The after-effects of November’s referendums legalizing the private use of marijuana continue to generate legal questions in Colorado and Washington court houses.

The after-effects of November’s referendums legalizing the private use of marijuana continue to generate legal questions in Colorado and Washington court houses.

On Thursday a Colorado Court of Appeals panel ruled in favor of firing Brandon Coats—a quadriplegic medical-marijuana patient—for testing positive for marijuana despite a lack of evidence that he ever came to work high. The case focused on Colorado’s Lawful Off-Duty Activities Statute that protects employees from termination for legal activities undertaken while not working. The court found that the protection does not apply to Coats because marijuana remains a banned Class One illegal substance under federal law.

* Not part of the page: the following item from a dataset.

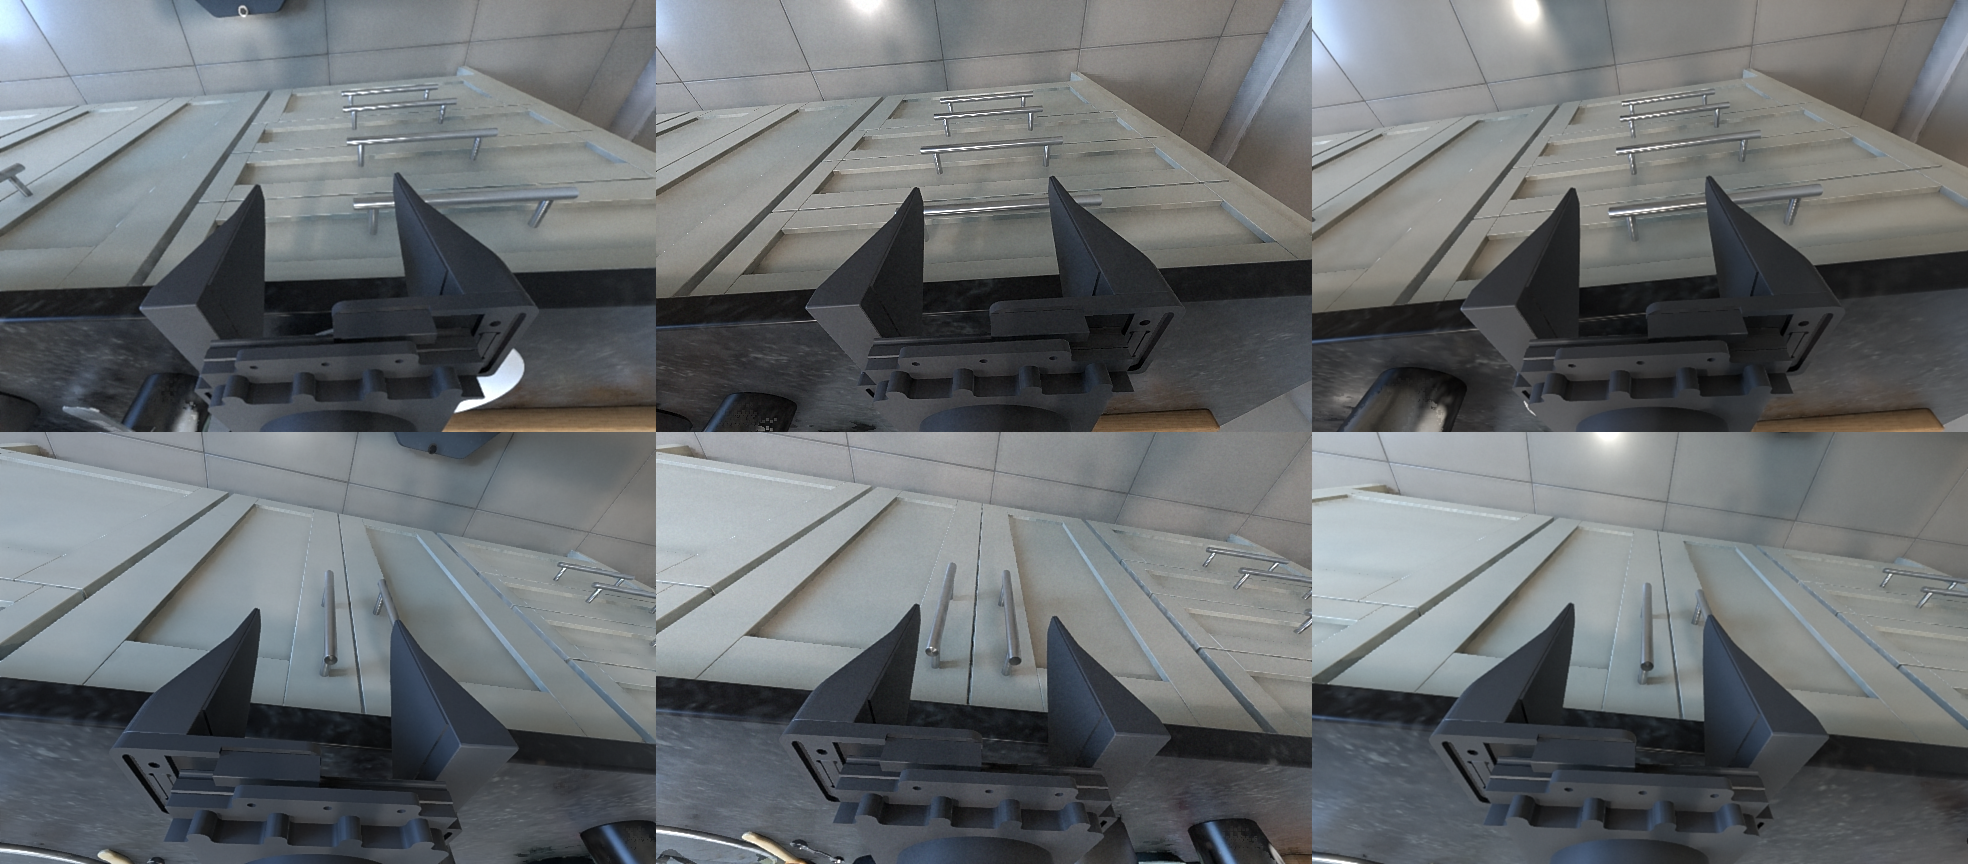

Judge John Webb dissented from the majority opinion, finding that the Lawful Off-Duty Activities Statute should apply on the grounds that both the statute and Amendment 64 legalizing private marijuana use are state laws.

A Colorado state task force examined the issue in February, recommending that employers retain the right to terminate employees for using marijuana off-the-job. An author of the report, Christian Sederberg, told The Denver Post, “We intended to leave employers to have their own policies on these issues.”

The Appeals Court decision came a day after Colorado state lawmakers attempted to set THC blood-level limits for operating a vehicle and voted out of committee a bill requiring marijuana growers and sellers to remain under a single corporate structure until October 2014.

A thousand miles to the Northwest, Washington state lawmakers grappled with a different sort of marijuana-induced judicial conundrum.

Washington state law currently defines marijuana as containing over 0.3% of the intoxicating compound delta-9 THC; anything below that threshold is considered hemp. Erik Nielson of the Washington State Patrol Crime Lab’s Forensic Lab Services Bureau described the schism between the legal and street definitions of the substance to the Associated Press, “When you smoke it, it would be very potent, but…it would be considered hemp under the law.”

Instead of testing the THC concentration of each confiscated quantity of marijuana, which remains illegal for persons under 21 years old, law enforcement officials brought House Bill 2056 to lawmakers where it received 6-3 approval by the House Government Accountability & Oversight committee. The bill changes the definition of THC concentration to distinguish the intoxicating cannabis plant from industrial hemp, the production of which the committee seeks to protect. The measure will require a two-thirds vote in both houses of the Washington State Legislature to pass per state constitutional requirements for changing constitutional amendments.

Earlier this month marijuana legalization won the support of a majority of Americans for the first time in a poll conducted by Pew Research. Since that poll the White House has published a policy report endorsing the use of drug courts and alternatives to incarceration for individuals suffering from addiction while reaffirming the administration’s goal to eradicate marijuana production.